Sharpe had control of the areas of document exploitation, interrogations, army-level scouts, and networks of agents behind the enemy lines. Hooker encouraged him to coordinate with the cavalry, the Signal Corps and the Balloon Corps, the other intelligence collectors, and any other entity outside the Army of the Potomac. Sharpe took full advantage of this latitude and established fruitful allies in Washington and Baltimore, which gave him access to spies placed in Richmond.
By any standard, it was a brilliant achievement and one which provided Hooker with the intelligence that put Gen. Robert E. Lee’s head on a silver platter. The plan, based on that intelligence, was to be considered one of the boldest and best thought-out in the war, even by Confederate observers. Unfortunately, as the Prussian Field Marshal Helmuth von Moltke observed, “No plan survives first contact with the enemy,” and so with Chancellorsville, though through no fault of Sharpe’s.3
It was Sharpe’s analysis that gave Hooker a head-start on moving to intercept Lee’s invasion of the North that led to the titanic collision at Gettysburg. During the battle his staff worked continuously to present the army’s new commander, Meade, with three golden gifts at the tactical, operational, and strategic levels of war that in their total effect were probably the most thorough, accurate, and decisive intelligence reporting ever supplied to an American commander before the Gulf War of 1991.
Sharpe and his staff would continue to keep a precise order-of-battle and ration strength of Lee’s army of almost uncanny accuracy. To this author, a former order-of-battle analyst for the U.S. National Ground Intelligence Center, that achievement, separated by 150 years, is awe-inspiring. But Sharpe did more than count the enemy. He added new realms to the traditional reporting that concentrated on the immediate enemy. He brought into his reports a larger picture of the enemy, one that explored Confederate subsistence, morale (both of the troops and the home front), logistics, communications, and war production. He was educating his commanders to look beyond the enemy’s numbers and tactical intentions. In effect, he fulfilled not only the functions of today’s army G2 but of the Defense Intelligence Agency (DIA). This was especially important since the government had no national-level or War Department intelligence agencies.

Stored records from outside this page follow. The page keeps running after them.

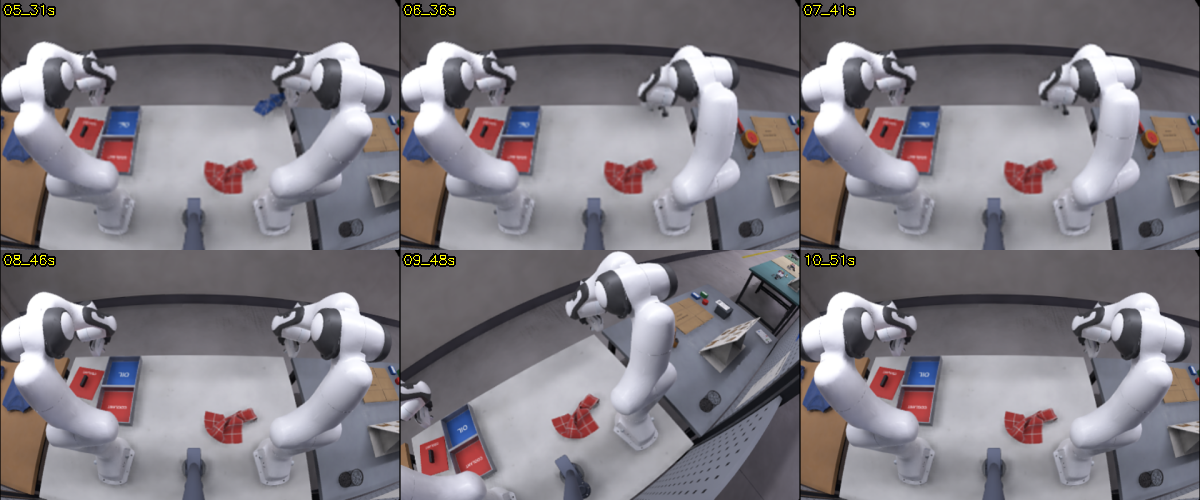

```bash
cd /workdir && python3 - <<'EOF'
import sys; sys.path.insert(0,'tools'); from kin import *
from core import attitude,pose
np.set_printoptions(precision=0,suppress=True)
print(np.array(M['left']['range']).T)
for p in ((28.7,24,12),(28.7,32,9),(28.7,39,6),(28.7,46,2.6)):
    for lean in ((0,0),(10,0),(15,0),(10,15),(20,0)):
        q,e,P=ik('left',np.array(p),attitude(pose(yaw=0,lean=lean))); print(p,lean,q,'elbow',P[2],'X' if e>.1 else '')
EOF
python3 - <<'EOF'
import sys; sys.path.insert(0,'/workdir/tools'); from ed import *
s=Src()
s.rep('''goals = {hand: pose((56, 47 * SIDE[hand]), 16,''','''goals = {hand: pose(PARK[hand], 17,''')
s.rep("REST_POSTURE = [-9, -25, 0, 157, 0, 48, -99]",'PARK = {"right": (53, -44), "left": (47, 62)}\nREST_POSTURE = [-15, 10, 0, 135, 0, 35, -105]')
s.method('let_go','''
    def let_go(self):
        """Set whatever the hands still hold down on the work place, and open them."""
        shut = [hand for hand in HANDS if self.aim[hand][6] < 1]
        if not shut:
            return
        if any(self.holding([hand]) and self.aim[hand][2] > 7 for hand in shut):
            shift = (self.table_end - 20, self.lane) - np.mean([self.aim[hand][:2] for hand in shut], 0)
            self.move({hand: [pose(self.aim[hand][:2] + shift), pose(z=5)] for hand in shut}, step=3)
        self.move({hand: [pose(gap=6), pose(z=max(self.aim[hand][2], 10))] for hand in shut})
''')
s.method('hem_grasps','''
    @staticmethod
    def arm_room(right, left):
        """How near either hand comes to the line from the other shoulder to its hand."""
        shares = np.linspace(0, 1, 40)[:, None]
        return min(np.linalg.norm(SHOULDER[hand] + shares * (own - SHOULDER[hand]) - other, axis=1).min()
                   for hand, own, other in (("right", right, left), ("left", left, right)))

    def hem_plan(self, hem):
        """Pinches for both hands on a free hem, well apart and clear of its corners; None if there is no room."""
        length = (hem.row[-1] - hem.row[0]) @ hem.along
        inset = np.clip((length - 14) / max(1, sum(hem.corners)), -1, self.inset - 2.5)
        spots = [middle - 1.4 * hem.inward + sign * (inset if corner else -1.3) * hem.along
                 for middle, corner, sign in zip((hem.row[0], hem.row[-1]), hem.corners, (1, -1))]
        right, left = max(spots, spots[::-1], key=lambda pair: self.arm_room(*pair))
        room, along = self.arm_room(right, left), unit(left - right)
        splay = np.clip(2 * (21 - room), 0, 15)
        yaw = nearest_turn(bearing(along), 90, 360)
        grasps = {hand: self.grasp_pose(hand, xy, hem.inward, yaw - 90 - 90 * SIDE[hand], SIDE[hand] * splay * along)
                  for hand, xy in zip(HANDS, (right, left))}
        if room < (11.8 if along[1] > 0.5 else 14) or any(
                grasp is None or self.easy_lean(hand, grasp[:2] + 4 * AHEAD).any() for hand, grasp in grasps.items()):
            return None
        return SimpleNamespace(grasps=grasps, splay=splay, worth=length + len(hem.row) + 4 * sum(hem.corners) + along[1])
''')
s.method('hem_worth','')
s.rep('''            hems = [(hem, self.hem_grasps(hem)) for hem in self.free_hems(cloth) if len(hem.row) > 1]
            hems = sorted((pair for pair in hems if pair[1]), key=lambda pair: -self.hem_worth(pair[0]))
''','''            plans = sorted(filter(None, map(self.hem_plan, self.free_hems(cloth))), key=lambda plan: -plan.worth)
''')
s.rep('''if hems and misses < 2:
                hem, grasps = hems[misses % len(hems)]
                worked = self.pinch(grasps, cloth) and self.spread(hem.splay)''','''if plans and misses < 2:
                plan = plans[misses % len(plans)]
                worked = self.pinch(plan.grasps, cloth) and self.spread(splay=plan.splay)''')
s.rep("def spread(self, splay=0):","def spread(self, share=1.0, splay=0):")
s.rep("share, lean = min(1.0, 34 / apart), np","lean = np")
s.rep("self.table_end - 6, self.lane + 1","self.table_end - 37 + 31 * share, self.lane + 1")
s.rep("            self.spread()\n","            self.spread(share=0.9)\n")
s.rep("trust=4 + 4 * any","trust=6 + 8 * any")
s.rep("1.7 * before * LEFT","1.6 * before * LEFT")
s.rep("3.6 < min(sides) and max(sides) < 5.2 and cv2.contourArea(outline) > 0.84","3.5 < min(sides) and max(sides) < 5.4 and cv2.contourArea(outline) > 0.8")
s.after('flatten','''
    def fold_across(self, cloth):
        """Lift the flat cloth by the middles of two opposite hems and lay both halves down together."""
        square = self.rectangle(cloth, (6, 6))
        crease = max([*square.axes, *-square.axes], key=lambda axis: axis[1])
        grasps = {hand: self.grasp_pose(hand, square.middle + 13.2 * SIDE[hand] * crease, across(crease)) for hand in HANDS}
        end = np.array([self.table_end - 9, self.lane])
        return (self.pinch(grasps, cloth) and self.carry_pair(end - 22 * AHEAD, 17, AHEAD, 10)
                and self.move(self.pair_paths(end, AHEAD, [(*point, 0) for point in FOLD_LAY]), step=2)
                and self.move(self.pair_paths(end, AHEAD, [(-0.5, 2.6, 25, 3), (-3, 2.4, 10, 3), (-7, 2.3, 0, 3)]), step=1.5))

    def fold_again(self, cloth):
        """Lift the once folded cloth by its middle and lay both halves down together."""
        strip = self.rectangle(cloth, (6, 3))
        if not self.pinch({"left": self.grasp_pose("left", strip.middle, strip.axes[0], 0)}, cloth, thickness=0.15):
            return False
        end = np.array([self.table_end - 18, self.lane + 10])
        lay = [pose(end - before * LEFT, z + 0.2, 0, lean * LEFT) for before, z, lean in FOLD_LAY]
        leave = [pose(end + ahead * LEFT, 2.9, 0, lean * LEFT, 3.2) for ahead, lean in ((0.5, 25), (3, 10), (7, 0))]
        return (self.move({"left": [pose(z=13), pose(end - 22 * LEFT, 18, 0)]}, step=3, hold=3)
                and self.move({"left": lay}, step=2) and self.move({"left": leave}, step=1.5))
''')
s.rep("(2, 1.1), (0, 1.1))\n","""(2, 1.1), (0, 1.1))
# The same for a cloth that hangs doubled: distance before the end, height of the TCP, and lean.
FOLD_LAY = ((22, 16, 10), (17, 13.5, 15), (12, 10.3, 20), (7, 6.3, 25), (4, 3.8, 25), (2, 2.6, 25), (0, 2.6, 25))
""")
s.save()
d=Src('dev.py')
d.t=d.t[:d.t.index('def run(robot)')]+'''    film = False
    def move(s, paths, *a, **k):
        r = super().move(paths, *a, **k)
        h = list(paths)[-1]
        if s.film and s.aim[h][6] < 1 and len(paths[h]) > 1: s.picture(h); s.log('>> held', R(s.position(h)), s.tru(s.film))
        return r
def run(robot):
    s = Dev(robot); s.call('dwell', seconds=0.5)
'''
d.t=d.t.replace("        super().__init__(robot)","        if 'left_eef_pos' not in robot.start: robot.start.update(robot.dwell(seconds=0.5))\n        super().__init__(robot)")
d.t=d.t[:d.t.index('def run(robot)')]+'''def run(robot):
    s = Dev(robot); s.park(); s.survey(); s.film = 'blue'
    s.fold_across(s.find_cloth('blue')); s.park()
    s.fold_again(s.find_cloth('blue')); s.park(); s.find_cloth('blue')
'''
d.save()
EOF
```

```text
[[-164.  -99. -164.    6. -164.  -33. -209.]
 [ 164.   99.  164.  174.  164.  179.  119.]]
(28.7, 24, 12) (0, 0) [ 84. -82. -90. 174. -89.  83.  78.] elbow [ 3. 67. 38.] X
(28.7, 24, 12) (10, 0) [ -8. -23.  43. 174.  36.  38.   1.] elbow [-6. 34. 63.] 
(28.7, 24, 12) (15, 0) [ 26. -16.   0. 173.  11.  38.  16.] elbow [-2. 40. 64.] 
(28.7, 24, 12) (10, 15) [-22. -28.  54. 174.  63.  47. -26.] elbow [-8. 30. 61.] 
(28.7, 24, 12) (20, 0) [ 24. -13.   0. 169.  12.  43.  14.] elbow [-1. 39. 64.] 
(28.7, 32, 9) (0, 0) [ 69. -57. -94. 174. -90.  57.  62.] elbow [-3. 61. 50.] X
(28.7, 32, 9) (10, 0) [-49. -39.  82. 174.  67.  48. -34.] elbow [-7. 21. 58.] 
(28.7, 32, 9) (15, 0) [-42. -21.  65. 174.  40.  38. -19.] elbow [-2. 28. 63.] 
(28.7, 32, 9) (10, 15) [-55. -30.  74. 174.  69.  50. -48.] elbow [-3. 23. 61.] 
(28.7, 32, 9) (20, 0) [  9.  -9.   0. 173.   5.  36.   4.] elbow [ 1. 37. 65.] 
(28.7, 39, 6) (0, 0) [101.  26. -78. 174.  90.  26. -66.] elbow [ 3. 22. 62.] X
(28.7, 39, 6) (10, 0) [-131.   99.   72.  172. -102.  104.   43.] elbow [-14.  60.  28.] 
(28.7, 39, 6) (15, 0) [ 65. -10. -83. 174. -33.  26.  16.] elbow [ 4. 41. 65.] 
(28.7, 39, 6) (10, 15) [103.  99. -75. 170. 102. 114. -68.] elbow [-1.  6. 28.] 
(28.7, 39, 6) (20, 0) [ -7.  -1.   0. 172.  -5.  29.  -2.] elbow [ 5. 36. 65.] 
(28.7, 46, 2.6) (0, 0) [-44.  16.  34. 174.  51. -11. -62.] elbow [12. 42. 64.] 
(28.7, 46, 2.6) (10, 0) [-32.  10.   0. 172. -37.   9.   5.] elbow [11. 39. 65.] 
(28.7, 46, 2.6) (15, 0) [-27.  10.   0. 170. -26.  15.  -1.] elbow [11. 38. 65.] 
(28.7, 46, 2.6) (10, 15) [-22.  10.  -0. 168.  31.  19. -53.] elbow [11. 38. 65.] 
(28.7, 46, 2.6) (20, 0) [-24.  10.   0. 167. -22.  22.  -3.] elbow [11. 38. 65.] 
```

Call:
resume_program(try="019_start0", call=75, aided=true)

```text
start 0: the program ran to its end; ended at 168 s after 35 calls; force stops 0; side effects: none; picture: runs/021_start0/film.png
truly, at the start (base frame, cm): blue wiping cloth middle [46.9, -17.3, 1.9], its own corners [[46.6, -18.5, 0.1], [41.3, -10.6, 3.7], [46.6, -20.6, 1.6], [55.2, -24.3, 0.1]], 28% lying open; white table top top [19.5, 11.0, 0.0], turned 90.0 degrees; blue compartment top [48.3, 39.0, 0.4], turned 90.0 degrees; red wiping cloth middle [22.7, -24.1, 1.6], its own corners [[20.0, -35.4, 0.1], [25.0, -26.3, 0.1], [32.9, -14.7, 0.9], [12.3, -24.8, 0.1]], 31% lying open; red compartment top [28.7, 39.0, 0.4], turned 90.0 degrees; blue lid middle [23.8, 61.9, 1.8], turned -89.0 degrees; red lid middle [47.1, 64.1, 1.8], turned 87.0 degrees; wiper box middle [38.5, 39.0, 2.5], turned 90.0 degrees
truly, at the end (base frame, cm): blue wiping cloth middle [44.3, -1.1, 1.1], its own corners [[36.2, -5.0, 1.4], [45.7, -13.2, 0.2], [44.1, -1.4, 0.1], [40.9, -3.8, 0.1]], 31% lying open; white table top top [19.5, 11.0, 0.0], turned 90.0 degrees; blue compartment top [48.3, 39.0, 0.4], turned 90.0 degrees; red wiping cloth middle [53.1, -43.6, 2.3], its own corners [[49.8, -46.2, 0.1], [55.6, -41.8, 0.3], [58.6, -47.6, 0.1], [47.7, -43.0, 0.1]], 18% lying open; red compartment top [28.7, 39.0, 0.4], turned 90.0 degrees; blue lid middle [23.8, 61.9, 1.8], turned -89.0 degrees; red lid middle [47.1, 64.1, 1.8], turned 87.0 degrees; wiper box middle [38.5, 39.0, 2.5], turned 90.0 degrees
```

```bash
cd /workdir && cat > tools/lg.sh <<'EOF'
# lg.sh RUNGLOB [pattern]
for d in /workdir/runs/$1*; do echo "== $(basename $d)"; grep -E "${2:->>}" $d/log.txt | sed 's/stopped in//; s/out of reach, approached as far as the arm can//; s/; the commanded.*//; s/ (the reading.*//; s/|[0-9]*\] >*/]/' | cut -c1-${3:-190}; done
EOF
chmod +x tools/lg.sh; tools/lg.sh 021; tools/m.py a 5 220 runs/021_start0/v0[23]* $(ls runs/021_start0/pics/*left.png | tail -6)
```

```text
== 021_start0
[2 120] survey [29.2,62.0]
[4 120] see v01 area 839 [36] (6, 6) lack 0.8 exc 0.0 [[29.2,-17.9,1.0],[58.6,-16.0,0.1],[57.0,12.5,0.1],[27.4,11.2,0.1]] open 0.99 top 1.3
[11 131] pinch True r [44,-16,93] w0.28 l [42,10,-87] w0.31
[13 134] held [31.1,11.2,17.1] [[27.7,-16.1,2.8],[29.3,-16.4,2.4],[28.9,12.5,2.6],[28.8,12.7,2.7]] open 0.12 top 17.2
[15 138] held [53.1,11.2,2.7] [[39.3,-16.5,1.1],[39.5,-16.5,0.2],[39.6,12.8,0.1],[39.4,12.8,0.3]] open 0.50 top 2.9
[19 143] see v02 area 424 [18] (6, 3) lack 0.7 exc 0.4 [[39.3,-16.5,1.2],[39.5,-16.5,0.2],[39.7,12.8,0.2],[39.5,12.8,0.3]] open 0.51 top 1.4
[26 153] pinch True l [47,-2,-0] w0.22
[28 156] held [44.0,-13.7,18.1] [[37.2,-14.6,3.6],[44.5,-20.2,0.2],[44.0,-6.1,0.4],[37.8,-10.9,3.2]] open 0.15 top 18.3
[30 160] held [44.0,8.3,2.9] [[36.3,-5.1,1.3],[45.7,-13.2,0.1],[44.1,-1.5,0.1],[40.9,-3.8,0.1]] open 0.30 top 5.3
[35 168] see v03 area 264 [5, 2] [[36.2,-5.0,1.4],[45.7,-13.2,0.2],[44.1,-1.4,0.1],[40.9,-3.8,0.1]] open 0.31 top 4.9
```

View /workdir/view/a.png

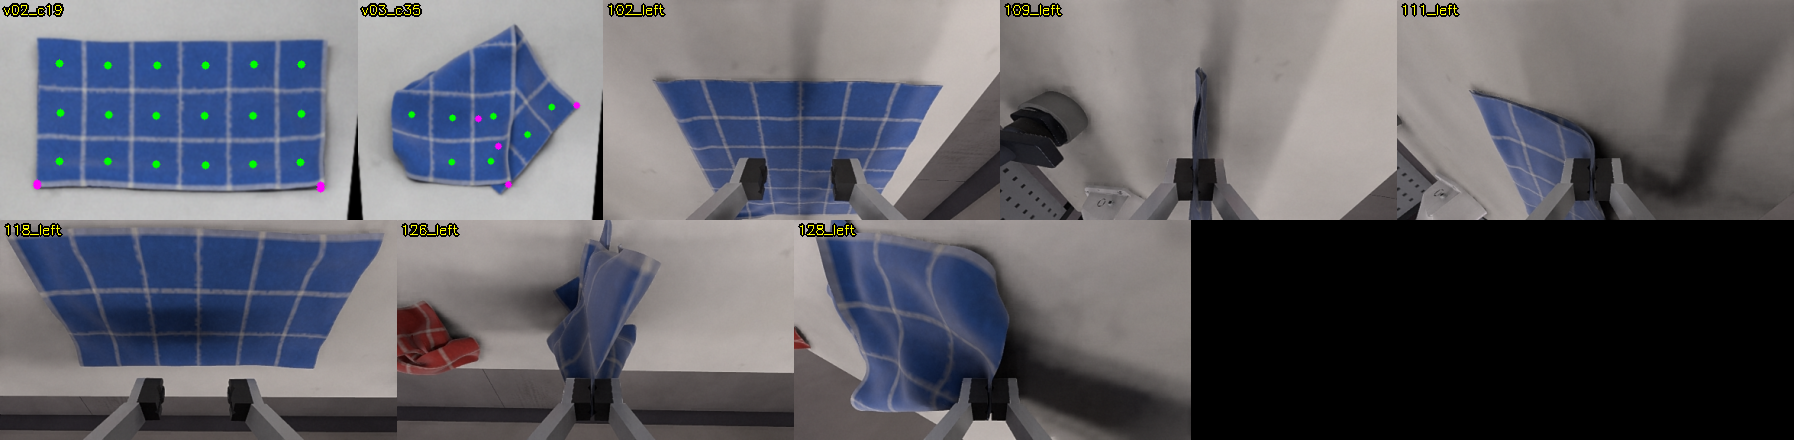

The arrival of Grant as general-in-chief of the Armies of the United States in March 1864 would come to give a greater scope to Sharpe’s special talents. Grant would say during the Overland Campaign that he had never before been provided with such a knowledge of the enemy as that by Sharpe and his BMI. Later, during the siege of Petersburg, he stated flatly that Lee could not make a move without his knowing it. This was all due to Sharpe, but hard-learned by Grant. At the beginning of the siege of Petersburg, Grant had taken the notion that Early’s II Corps was there, despite Sharpe’s insistence that he could not confirm that. For Grant it was a case of the wish being father to the thought. This led to Maj. Gen. Jubal Early coming within a hair of capturing Washington in July 1864. Lesson learned, he immediately transferred Sharpe to his own staff from Meade’s. This would give rise to one of the great command-staff relationships in military history. Grant would promote Sharpe from colonel to major general because of it. That relationship was the margin of victory. By the time Lee surrendered, the patience of the Northern people had reached near exhaustion. Had not Sharpe helped to guide Grant’s blows, it is probable that Lee would have fought Grant to a standstill until the North said, “Enough. Let them go.” One of his greatest accomplishments after the armies besieged Richmond and Petersburg was to make contact with Elizabeth Van Lew, the gallant Unionist lady who had held the loyal community together for three years and was eager to provide information to Grant. She became one of the great spymasters in history, providing a flood of largely accurate information within 24 hours to Sharpe. She was the ULTRA system of the Civil War.
Sharpe knew how to pick good people and allow full scope for their talents and initiative, and that paid high dividends. Finding no previous organizational model, Sharpe was free to create his own. Realizing that military intelligence is an intuitive art rather than the rigid template sought by little minds, he fostered an unconventional and informal approach to his mission. Certainly, had the modern Director of National Intelligence (DNI) guidelines—that lawyer-driven template for timidity—been in effect, it would have crushed the creative spirit of his team and driven a stake through the heart of timely intelligence. The result would have been a victorious Confederate States of America.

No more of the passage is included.